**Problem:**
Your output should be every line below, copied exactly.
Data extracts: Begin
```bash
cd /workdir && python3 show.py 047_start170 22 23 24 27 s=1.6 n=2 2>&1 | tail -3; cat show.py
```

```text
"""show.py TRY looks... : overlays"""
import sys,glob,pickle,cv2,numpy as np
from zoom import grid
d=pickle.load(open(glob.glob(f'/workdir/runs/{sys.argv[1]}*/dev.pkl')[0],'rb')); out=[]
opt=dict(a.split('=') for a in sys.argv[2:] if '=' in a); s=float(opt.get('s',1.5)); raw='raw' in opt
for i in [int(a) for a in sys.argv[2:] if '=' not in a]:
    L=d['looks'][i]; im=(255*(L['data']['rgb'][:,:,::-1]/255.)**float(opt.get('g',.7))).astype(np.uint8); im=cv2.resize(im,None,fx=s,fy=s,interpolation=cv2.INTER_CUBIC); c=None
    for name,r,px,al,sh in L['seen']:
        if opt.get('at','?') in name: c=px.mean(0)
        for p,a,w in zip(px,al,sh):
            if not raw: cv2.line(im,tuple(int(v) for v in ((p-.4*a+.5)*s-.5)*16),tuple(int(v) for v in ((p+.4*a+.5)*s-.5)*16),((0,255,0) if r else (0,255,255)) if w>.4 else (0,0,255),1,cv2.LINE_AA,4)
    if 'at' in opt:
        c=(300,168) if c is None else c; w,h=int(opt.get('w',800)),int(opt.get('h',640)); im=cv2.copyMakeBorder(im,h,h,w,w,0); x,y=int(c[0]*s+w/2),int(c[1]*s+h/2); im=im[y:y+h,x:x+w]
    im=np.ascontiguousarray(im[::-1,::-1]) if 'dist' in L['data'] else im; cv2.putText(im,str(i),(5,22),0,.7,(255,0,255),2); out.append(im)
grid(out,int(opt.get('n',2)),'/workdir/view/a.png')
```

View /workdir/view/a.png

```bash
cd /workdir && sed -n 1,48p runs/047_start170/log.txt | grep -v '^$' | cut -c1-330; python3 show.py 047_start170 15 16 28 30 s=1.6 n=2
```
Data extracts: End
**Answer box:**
```bash
cd /workdir && python3 show.py 047_start170 22 23 24 27 s=1.6 n=2 2>&1 | tail -3; cat show.py
```

```text
"""show.py TRY looks... : overlays"""
import sys,glob,pickle,cv2,numpy as np
from zoom import grid
d=pickle.load(open(glob.glob(f'/workdir/runs/{sys.argv[1]}*/dev.pkl')[0],'rb')); out=[]
opt=dict(a.split('=') for a in sys.argv[2:] if '=' in a); s=float(opt.get('s',1.5)); raw='raw' in opt
for i in [int(a) for a in sys.argv[2:] if '=' not in a]:
    L=d['looks'][i]; im=(255*(L['data']['rgb'][:,:,::-1]/255.)**float(opt.get('g',.7))).astype(np.uint8); im=cv2.resize(im,None,fx=s,fy=s,interpolation=cv2.INTER_CUBIC); c=None
    for name,r,px,al,sh in L['seen']:
        if opt.get('at','?') in name: c=px.mean(0)
        for p,a,w in zip(px,al,sh):
            if not raw: cv2.line(im,tuple(int(v) for v in ((p-.4*a+.5)*s-.5)*16),tuple(int(v) for v in ((p+.4*a+.5)*s-.5)*16),((0,255,0) if r else (0,255,255)) if w>.4 else (0,0,255),1,cv2.LINE_AA,4)
    if 'at' in opt:
        c=(300,168) if c is None else c; w,h=int(opt.get('w',800)),int(opt.get('h',640)); im=cv2.copyMakeBorder(im,h,h,w,w,0); x,y=int(c[0]*s+w/2),int(c[1]*s+h/2); im=im[y:y+h,x:x+w]
    im=np.ascontiguousarray(im[::-1,::-1]) if 'dist' in L['data'] else im; cv2.putText(im,str(i),(5,22),0,.7,(255,0,255),2); out.append(im)
grid(out,int(opt.get('n',2)),'/workdir/view/a.png')
```

View /workdir/view/a.png

```bash
cd /workdir && sed -n 1,48p runs/047_start170/log.txt | grep -v '^$' | cut -c1-330; python3 show.py 047_start170 15 16 28 30 s=1.6 n=2
```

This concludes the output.